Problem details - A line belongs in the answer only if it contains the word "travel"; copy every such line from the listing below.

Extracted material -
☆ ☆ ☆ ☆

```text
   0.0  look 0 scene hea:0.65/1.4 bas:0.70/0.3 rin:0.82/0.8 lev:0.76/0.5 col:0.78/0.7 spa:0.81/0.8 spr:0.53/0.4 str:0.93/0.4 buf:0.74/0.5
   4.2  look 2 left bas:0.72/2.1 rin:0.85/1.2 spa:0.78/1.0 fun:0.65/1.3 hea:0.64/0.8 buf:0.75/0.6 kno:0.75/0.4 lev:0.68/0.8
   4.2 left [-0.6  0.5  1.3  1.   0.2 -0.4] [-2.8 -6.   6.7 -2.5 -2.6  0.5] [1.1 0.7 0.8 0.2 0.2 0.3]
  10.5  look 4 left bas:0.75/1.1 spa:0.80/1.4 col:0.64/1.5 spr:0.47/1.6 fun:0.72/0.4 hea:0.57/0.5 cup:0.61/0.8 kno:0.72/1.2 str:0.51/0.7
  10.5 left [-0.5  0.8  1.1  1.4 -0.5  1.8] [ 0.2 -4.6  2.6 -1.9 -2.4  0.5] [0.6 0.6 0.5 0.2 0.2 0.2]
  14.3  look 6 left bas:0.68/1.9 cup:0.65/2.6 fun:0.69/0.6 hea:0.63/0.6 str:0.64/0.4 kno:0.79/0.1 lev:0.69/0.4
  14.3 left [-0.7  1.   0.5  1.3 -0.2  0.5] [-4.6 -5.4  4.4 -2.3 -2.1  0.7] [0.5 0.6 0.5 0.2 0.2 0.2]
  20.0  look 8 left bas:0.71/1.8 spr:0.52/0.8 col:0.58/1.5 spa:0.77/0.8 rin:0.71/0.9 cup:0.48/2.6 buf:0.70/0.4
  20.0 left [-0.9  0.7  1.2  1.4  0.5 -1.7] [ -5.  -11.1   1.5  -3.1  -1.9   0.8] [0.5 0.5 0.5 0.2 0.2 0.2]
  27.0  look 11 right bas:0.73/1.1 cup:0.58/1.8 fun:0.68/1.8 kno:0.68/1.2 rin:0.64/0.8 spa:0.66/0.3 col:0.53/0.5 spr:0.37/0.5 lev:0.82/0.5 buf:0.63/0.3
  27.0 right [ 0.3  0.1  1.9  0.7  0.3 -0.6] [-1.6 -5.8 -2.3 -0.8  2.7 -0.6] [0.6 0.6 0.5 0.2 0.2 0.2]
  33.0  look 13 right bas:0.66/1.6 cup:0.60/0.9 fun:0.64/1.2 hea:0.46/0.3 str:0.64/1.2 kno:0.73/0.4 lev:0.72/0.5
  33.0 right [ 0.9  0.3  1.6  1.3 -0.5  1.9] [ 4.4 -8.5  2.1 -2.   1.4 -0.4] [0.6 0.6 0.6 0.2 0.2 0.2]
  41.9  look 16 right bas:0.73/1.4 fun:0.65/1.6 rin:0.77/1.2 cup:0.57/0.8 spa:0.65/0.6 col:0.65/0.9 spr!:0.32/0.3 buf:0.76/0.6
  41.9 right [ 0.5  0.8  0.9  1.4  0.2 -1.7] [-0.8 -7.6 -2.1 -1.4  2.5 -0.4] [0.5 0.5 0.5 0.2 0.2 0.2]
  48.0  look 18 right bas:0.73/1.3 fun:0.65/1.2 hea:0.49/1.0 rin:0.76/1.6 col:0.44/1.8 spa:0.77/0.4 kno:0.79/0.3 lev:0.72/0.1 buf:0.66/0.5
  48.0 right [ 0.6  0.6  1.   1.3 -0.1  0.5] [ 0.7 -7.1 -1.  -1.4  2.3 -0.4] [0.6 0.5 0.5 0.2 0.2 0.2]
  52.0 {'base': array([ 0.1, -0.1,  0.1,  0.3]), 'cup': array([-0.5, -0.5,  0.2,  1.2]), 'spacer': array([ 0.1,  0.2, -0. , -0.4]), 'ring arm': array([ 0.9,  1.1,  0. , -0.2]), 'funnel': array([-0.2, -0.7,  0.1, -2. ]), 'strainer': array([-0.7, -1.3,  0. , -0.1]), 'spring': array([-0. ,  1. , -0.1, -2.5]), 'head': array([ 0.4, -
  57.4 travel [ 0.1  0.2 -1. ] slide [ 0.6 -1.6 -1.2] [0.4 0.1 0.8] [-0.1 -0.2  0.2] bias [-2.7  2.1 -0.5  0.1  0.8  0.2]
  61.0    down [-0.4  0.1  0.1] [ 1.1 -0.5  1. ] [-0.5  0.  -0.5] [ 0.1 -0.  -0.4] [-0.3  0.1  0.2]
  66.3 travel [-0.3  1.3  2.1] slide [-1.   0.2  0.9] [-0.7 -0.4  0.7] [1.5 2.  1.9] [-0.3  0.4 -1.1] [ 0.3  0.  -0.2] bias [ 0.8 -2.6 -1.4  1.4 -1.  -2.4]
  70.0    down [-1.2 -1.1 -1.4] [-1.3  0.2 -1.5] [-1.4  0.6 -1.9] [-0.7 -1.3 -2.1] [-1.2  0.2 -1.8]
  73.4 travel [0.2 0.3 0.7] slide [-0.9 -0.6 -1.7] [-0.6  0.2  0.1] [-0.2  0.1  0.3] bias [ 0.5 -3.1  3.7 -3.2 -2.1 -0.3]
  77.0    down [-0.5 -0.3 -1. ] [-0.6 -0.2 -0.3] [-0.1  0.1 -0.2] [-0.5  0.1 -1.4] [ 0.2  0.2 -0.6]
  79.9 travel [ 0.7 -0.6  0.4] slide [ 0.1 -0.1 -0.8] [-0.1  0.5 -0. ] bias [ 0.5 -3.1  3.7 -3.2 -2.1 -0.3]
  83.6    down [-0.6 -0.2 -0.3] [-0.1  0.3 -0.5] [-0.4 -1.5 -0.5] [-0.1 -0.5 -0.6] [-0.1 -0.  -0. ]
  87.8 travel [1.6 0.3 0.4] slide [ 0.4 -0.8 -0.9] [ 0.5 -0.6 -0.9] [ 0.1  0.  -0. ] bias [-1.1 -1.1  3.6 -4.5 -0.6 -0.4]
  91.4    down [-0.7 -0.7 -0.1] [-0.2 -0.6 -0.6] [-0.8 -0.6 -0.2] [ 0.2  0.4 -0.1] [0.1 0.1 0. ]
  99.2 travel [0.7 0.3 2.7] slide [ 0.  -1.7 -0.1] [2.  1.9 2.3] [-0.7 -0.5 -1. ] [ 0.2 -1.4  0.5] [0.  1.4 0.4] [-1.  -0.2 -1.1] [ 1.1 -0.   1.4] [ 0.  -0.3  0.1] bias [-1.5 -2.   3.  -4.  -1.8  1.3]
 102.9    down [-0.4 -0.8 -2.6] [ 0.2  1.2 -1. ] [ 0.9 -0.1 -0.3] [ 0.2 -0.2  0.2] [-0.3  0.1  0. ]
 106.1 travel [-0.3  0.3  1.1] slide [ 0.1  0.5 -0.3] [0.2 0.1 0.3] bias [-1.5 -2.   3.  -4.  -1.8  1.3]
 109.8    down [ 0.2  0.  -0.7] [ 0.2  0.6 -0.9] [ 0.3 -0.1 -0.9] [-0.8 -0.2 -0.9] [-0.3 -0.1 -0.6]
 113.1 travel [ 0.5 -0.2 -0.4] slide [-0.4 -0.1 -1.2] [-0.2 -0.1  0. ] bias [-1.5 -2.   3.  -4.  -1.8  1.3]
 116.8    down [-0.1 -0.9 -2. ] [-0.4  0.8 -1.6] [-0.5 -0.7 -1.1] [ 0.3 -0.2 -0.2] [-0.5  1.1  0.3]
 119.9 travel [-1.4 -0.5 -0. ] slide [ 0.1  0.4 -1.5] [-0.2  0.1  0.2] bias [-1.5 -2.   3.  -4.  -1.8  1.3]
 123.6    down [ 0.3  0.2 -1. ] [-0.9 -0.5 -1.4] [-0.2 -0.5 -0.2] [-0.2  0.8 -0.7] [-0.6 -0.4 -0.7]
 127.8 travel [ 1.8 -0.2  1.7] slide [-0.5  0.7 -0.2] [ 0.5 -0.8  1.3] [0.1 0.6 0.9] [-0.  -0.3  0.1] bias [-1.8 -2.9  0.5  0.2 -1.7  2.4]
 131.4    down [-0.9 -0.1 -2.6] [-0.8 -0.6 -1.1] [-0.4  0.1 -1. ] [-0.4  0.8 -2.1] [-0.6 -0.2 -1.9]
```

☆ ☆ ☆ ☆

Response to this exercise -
  57.4 travel [ 0.1  0.2 -1. ] slide [ 0.6 -1.6 -1.2] [0.4 0.1 0.8] [-0.1 -0.2  0.2] bias [-2.7  2.1 -0.5  0.1  0.8  0.2]
  66.3 travel [-0.3  1.3  2.1] slide [-1.   0.2  0.9] [-0.7 -0.4  0.7] [1.5 2.  1.9] [-0.3  0.4 -1.1] [ 0.3  0.  -0.2] bias [ 0.8 -2.6 -1.4  1.4 -1.  -2.4]
  73.4 travel [0.2 0.3 0.7] slide [-0.9 -0.6 -1.7] [-0.6  0.2  0.1] [-0.2  0.1  0.3] bias [ 0.5 -3.1  3.7 -3.2 -2.1 -0.3]
  79.9 travel [ 0.7 -0.6  0.4] slide [ 0.1 -0.1 -0.8] [-0.1  0.5 -0. ] bias [ 0.5 -3.1  3.7 -3.2 -2.1 -0.3]
  87.8 travel [1.6 0.3 0.4] slide [ 0.4 -0.8 -0.9] [ 0.5 -0.6 -0.9] [ 0.1  0.  -0. ] bias [-1.1 -1.1  3.6 -4.5 -0.6 -0.4]
  99.2 travel [0.7 0.3 2.7] slide [ 0.  -1.7 -0.1] [2.  1.9 2.3] [-0.7 -0.5 -1. ] [ 0.2 -1.4  0.5] [0.  1.4 0.4] [-1.  -0.2 -1.1] [ 1.1 -0.   1.4] [ 0.  -0.3  0.1] bias [-1.5 -2.   3.  -4.  -1.8  1.3]
 106.1 travel [-0.3  0.3  1.1] slide [ 0.1  0.5 -0.3] [0.2 0.1 0.3] bias [-1.5 -2.   3.  -4.  -1.8  1.3]
 113.1 travel [ 0.5 -0.2 -0.4] slide [-0.4 -0.1 -1.2] [-0.2 -0.1  0. ] bias [-1.5 -2.   3.  -4.  -1.8  1.3]
 119.9 travel [-1.4 -0.5 -0. ] slide [ 0.1  0.4 -1.5] [-0.2  0.1  0.2] bias [-1.5 -2.   3.  -4.  -1.8  1.3]
 127.8 travel [ 1.8 -0.2  1.7] slide [-0.5  0.7 -0.2] [ 0.5 -0.8  1.3] [0.1 0.6 0.9] [-0.  -0.3  0.1] bias [-1.8 -2.9  0.5  0.2 -1.7  2.4]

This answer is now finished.